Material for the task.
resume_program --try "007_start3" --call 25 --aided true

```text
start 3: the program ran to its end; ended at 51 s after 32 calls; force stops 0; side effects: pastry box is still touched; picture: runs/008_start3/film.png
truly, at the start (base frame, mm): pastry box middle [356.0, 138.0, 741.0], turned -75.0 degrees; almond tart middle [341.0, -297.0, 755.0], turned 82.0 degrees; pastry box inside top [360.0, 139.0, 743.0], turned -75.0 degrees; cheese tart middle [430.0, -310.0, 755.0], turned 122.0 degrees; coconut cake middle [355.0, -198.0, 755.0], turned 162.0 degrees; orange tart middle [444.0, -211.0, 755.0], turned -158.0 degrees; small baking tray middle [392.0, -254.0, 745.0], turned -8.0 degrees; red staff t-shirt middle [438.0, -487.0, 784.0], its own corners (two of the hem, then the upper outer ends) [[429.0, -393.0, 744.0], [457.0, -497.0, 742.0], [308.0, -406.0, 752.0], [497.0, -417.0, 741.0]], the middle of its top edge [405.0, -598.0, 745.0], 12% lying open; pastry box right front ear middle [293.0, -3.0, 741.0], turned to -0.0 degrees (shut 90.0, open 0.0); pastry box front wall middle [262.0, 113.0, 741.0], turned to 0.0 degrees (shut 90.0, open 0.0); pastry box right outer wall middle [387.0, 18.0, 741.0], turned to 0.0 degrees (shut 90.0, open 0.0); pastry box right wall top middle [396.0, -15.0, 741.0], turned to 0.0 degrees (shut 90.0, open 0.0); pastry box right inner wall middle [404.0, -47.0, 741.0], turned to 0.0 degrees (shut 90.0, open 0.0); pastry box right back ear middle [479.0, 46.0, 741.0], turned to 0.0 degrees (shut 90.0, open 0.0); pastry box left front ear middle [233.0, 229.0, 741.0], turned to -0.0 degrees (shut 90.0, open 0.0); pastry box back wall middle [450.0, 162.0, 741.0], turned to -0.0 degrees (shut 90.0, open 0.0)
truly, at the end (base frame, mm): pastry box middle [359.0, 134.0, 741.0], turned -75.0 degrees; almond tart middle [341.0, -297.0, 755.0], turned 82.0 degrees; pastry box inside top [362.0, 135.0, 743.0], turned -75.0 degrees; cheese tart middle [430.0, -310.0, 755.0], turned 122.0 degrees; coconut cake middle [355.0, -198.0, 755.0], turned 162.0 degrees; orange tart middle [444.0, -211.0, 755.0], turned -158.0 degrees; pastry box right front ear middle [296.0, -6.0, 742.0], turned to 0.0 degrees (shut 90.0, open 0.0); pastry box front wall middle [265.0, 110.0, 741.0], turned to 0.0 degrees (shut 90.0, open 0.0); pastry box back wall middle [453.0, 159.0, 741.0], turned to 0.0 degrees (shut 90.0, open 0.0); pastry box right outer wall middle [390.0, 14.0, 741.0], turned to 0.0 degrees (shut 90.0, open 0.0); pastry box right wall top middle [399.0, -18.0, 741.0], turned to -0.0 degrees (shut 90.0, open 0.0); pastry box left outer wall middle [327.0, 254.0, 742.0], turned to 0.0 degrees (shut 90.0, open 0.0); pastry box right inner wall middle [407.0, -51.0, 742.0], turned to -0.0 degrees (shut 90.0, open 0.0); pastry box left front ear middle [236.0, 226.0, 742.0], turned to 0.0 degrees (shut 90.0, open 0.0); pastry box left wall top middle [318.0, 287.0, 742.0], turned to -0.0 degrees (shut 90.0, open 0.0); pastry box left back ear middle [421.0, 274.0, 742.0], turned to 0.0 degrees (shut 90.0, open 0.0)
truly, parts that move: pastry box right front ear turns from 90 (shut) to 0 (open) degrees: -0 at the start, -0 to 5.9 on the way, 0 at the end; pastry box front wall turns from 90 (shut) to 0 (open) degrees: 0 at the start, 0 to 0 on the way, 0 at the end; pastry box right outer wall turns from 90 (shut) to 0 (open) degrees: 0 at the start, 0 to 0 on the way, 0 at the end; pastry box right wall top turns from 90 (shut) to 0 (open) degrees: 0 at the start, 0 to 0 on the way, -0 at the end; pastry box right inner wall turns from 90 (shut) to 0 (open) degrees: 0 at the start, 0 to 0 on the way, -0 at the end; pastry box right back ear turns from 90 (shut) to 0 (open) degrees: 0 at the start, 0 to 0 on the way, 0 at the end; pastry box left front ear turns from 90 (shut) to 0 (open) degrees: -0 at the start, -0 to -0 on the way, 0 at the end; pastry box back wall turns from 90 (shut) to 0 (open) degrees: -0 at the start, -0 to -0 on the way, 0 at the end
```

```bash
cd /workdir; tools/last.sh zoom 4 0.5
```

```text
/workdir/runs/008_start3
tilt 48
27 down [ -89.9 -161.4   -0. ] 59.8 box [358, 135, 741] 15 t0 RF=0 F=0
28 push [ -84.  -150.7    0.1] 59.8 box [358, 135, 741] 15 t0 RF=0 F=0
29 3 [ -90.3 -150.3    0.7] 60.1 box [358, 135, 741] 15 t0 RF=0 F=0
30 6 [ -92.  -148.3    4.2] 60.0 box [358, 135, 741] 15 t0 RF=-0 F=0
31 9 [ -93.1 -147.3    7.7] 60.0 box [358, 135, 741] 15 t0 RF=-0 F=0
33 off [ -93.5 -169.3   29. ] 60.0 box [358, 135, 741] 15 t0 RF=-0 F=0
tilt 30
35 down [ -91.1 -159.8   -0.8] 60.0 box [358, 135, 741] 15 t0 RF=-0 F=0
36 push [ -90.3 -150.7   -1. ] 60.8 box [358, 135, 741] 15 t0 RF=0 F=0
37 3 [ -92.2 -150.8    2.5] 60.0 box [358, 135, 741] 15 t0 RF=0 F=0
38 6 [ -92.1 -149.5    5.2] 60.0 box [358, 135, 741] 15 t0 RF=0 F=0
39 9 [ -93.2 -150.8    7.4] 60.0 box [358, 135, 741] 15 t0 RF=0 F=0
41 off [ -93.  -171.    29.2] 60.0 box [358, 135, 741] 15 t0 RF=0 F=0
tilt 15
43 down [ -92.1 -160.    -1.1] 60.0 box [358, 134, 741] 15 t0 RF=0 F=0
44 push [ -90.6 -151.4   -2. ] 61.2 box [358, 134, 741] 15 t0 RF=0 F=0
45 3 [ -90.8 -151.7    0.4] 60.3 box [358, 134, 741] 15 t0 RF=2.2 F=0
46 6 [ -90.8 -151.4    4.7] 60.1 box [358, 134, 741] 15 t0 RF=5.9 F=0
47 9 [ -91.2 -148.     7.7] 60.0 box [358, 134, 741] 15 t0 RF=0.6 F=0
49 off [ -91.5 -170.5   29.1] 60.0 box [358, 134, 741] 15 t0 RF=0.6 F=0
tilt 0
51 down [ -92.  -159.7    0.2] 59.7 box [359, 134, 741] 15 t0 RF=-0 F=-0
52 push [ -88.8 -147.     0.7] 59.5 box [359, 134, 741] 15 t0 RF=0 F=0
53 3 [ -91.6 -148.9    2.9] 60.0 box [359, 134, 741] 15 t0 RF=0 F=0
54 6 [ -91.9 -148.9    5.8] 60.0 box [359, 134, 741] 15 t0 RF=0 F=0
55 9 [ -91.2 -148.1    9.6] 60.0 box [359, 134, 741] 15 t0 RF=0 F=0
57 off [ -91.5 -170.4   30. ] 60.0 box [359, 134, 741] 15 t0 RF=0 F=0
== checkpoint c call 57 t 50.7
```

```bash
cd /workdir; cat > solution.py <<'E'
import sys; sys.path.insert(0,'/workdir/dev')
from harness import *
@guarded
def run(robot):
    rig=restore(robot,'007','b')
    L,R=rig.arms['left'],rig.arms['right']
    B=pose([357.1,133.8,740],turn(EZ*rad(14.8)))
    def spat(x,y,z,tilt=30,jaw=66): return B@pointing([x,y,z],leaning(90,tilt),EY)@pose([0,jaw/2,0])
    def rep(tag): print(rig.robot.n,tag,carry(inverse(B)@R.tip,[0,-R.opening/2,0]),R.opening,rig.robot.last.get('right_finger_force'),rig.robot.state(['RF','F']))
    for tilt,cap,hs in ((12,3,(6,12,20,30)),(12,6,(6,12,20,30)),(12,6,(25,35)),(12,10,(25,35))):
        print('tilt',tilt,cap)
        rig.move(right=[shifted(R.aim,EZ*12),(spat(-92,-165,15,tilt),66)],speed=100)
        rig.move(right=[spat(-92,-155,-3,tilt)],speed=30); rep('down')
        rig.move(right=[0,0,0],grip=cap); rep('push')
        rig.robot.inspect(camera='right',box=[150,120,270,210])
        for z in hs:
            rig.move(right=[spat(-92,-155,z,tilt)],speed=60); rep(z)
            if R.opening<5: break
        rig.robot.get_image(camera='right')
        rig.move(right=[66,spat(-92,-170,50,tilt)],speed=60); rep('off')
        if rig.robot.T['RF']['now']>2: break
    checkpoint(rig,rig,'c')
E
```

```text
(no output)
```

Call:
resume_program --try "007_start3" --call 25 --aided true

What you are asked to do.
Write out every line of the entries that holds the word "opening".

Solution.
    def rep(tag): print(rig.robot.n,tag,carry(inverse(B)@R.tip,[0,-R.opening/2,0]),R.opening,rig.robot.last.get('right_finger_force'),rig.robot.state(['RF','F']))
            if R.opening<5: break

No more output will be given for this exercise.